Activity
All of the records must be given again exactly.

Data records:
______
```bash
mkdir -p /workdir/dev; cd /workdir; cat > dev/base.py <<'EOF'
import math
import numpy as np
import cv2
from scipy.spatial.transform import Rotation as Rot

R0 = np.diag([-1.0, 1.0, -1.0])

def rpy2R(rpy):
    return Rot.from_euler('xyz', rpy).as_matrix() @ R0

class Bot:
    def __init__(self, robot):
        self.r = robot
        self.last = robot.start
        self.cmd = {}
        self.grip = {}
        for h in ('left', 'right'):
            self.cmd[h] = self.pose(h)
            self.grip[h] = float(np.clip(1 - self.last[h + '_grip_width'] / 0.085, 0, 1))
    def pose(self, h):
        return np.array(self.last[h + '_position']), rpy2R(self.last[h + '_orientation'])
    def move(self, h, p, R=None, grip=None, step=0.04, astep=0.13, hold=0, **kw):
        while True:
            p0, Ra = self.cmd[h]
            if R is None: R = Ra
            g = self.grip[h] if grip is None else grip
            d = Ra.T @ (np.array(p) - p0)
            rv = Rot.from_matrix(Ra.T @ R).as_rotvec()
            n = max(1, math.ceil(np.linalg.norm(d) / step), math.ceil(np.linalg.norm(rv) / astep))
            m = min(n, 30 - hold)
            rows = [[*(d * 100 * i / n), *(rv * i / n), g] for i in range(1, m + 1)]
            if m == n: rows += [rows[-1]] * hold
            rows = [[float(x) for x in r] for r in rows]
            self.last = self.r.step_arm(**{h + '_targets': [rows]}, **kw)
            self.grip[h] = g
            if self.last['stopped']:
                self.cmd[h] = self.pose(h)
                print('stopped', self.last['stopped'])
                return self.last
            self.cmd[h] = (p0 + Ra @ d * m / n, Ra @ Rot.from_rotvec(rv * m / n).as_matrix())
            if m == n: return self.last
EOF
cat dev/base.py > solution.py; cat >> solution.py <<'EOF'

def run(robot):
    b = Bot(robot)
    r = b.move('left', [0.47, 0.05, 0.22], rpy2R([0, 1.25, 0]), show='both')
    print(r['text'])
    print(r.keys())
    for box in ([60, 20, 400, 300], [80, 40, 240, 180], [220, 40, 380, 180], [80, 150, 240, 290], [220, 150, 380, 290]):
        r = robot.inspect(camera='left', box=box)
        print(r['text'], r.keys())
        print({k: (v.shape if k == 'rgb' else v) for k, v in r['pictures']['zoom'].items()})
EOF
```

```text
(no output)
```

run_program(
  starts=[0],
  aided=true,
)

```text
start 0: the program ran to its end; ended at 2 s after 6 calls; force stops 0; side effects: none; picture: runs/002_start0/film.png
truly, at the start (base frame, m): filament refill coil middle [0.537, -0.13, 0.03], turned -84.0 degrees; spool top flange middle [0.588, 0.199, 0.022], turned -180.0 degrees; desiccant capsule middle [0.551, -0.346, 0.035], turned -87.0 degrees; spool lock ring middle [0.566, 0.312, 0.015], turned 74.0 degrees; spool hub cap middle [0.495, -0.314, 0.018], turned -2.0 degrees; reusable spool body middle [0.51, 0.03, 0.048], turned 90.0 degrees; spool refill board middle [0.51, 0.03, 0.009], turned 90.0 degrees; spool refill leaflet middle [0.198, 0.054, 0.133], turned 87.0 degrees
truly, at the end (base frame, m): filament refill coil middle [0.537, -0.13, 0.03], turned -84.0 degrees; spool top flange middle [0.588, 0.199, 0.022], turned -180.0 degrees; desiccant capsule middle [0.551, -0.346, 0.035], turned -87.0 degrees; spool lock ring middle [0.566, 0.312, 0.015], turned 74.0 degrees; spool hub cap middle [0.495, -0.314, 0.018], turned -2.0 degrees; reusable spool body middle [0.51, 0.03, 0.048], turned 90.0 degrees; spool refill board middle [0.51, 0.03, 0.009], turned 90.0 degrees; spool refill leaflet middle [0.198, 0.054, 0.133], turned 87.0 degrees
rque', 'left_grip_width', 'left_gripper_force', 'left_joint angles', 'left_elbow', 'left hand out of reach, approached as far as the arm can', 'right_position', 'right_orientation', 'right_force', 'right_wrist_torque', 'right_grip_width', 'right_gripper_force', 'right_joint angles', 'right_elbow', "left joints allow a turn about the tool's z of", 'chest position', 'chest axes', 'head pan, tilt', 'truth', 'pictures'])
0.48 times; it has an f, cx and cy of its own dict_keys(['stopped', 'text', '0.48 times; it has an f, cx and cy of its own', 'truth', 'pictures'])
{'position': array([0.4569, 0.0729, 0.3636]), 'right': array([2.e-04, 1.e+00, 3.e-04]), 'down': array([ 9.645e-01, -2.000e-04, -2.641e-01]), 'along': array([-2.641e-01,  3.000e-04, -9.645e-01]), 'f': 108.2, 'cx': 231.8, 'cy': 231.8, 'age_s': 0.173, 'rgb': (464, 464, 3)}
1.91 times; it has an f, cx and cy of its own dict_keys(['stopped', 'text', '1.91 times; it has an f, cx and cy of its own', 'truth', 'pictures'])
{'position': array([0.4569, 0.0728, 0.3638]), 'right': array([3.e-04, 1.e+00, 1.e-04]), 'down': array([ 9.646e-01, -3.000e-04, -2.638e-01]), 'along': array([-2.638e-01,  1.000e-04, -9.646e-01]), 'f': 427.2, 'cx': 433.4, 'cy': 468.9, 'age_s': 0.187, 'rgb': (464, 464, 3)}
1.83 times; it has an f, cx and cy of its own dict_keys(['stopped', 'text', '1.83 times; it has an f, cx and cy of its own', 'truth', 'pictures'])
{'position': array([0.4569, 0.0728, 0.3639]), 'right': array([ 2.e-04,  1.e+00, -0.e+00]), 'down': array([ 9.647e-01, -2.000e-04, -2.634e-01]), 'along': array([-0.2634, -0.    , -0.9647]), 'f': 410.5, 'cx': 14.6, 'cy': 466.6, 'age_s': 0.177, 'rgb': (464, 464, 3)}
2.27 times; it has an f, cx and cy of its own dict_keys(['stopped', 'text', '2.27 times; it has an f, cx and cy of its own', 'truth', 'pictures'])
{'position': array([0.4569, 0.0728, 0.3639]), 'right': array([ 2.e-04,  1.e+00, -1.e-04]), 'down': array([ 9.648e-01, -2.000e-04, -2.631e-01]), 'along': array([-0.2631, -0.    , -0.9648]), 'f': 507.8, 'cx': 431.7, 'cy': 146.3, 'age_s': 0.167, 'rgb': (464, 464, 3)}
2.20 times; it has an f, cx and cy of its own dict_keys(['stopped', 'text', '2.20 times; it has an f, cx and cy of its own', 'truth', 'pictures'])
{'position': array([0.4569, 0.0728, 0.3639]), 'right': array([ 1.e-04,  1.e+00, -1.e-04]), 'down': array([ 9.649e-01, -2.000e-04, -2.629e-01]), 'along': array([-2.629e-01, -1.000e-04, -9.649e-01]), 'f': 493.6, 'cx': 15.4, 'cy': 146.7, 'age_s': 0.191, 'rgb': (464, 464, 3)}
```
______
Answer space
```bash
mkdir -p /workdir/dev; cd /workdir; cat > dev/base.py <<'EOF'
import math
import numpy as np
import cv2
from scipy.spatial.transform import Rotation as Rot

R0 = np.diag([-1.0, 1.0, -1.0])

def rpy2R(rpy):
    return Rot.from_euler('xyz', rpy).as_matrix() @ R0

class Bot:
    def __init__(self, robot):
        self.r = robot
        self.last = robot.start
        self.cmd = {}
        self.grip = {}
        for h in ('left', 'right'):
            self.cmd[h] = self.pose(h)
            self.grip[h] = float(np.clip(1 - self.last[h + '_grip_width'] / 0.085, 0, 1))
    def pose(self, h):
        return np.array(self.last[h + '_position']), rpy2R(self.last[h + '_orientation'])
    def move(self, h, p, R=None, grip=None, step=0.04, astep=0.13, hold=0, **kw):
        while True:
            p0, Ra = self.cmd[h]
            if R is None: R = Ra
            g = self.grip[h] if grip is None else grip
            d = Ra.T @ (np.array(p) - p0)
            rv = Rot.from_matrix(Ra.T @ R).as_rotvec()
            n = max(1, math.ceil(np.linalg.norm(d) / step), math.ceil(np.linalg.norm(rv) / astep))
            m = min(n, 30 - hold)
            rows = [[*(d * 100 * i / n), *(rv * i / n), g] for i in range(1, m + 1)]
            if m == n: rows += [rows[-1]] * hold
            rows = [[float(x) for x in r] for r in rows]
            self.last = self.r.step_arm(**{h + '_targets': [rows]}, **kw)
            self.grip[h] = g
            if self.last['stopped']:
                self.cmd[h] = self.pose(h)
                print('stopped', self.last['stopped'])
                return self.last
            self.cmd[h] = (p0 + Ra @ d * m / n, Ra @ Rot.from_rotvec(rv * m / n).as_matrix())
            if m == n: return self.last
EOF
cat dev/base.py > solution.py; cat >> solution.py <<'EOF'

def run(robot):
    b = Bot(robot)
    r = b.move('left', [0.47, 0.05, 0.22], rpy2R([0, 1.25, 0]), show='both')
    print(r['text'])
    print(r.keys())
    for box in ([60, 20, 400, 300], [80, 40, 240, 180], [220, 40, 380, 180], [80, 150, 240, 290], [220, 150, 380, 290]):
        r = robot.inspect(camera='left', box=box)
        print(r['text'], r.keys())
        print({k: (v.shape if k == 'rgb' else v) for k, v in r['pictures']['zoom'].items()})
EOF
```

```text
(no output)
```

run_program(
  starts=[0],
  aided=true,
)

```text
start 0: the program ran to its end; ended at 2 s after 6 calls; force stops 0; side effects: none; picture: runs/002_start0/film.png
truly, at the start (base frame, m): filament refill coil middle [0.537, -0.13, 0.03], turned -84.0 degrees; spool top flange middle [0.588, 0.199, 0.022], turned -180.0 degrees; desiccant capsule middle [0.551, -0.346, 0.035], turned -87.0 degrees; spool lock ring middle [0.566, 0.312, 0.015], turned 74.0 degrees; spool hub cap middle [0.495, -0.314, 0.018], turned -2.0 degrees; reusable spool body middle [0.51, 0.03, 0.048], turned 90.0 degrees; spool refill board middle [0.51, 0.03, 0.009], turned 90.0 degrees; spool refill leaflet middle [0.198, 0.054, 0.133], turned 87.0 degrees
truly, at the end (base frame, m): filament refill coil middle [0.537, -0.13, 0.03], turned -84.0 degrees; spool top flange middle [0.588, 0.199, 0.022], turned -180.0 degrees; desiccant capsule middle [0.551, -0.346, 0.035], turned -87.0 degrees; spool lock ring middle [0.566, 0.312, 0.015], turned 74.0 degrees; spool hub cap middle [0.495, -0.314, 0.018], turned -2.0 degrees; reusable spool body middle [0.51, 0.03, 0.048], turned 90.0 degrees; spool refill board middle [0.51, 0.03, 0.009], turned 90.0 degrees; spool refill leaflet middle [0.198, 0.054, 0.133], turned 87.0 degrees
rque', 'left_grip_width', 'left_gripper_force', 'left_joint angles', 'left_elbow', 'left hand out of reach, approached as far as the arm can', 'right_position', 'right_orientation', 'right_force', 'right_wrist_torque', 'right_grip_width', 'right_gripper_force', 'right_joint angles', 'right_elbow', "left joints allow a turn about the tool's z of", 'chest position', 'chest axes', 'head pan, tilt', 'truth', 'pictures'])
0.48 times; it has an f, cx and cy of its own dict_keys(['stopped', 'text', '0.48 times; it has an f, cx and cy of its own', 'truth', 'pictures'])
{'position': array([0.4569, 0.0729, 0.3636]), 'right': array([2.e-04, 1.e+00, 3.e-04]), 'down': array([ 9.645e-01, -2.000e-04, -2.641e-01]), 'along': array([-2.641e-01,  3.000e-04, -9.645e-01]), 'f': 108.2, 'cx': 231.8, 'cy': 231.8, 'age_s': 0.173, 'rgb': (464, 464, 3)}
1.91 times; it has an f, cx and cy of its own dict_keys(['stopped', 'text', '1.91 times; it has an f, cx and cy of its own', 'truth', 'pictures'])
{'position': array([0.4569, 0.0728, 0.3638]), 'right': array([3.e-04, 1.e+00, 1.e-04]), 'down': array([ 9.646e-01, -3.000e-04, -2.638e-01]), 'along': array([-2.638e-01,  1.000e-04, -9.646e-01]), 'f': 427.2, 'cx': 433.4, 'cy': 468.9, 'age_s': 0.187, 'rgb': (464, 464, 3)}
1.83 times; it has an f, cx and cy of its own dict_keys(['stopped', 'text', '1.83 times; it has an f, cx and cy of its own', 'truth', 'pictures'])
{'position': array([0.4569, 0.0728, 0.3639]), 'right': array([ 2.e-04,  1.e+00, -0.e+00]), 'down': array([ 9.647e-01, -2.000e-04, -2.634e-01]), 'along': array([-0.2634, -0.    , -0.9647]), 'f': 410.5, 'cx': 14.6, 'cy': 466.6, 'age_s': 0.177, 'rgb': (464, 464, 3)}
2.27 times; it has an f, cx and cy of its own dict_keys(['stopped', 'text', '2.27 times; it has an f, cx and cy of its own', 'truth', 'pictures'])
{'position': array([0.4569, 0.0728, 0.3639]), 'right': array([ 2.e-04,  1.e+00, -1.e-04]), 'down': array([ 9.648e-01, -2.000e-04, -2.631e-01]), 'along': array([-0.2631, -0.    , -0.9648]), 'f': 507.8, 'cx': 431.7, 'cy': 146.3, 'age_s': 0.167, 'rgb': (464, 464, 3)}
2.20 times; it has an f, cx and cy of its own dict_keys(['stopped', 'text', '2.20 times; it has an f, cx and cy of its own', 'truth', 'pictures'])
{'position': array([0.4569, 0.0728, 0.3639]), 'right': array([ 1.e-04,  1.e+00, -1.e-04]), 'down': array([ 9.649e-01, -2.000e-04, -2.629e-01]), 'along': array([-2.629e-01, -1.000e-04, -9.649e-01]), 'f': 493.6, 'cx': 15.4, 'cy': 146.7, 'age_s': 0.191, 'rgb': (464, 464, 3)}
```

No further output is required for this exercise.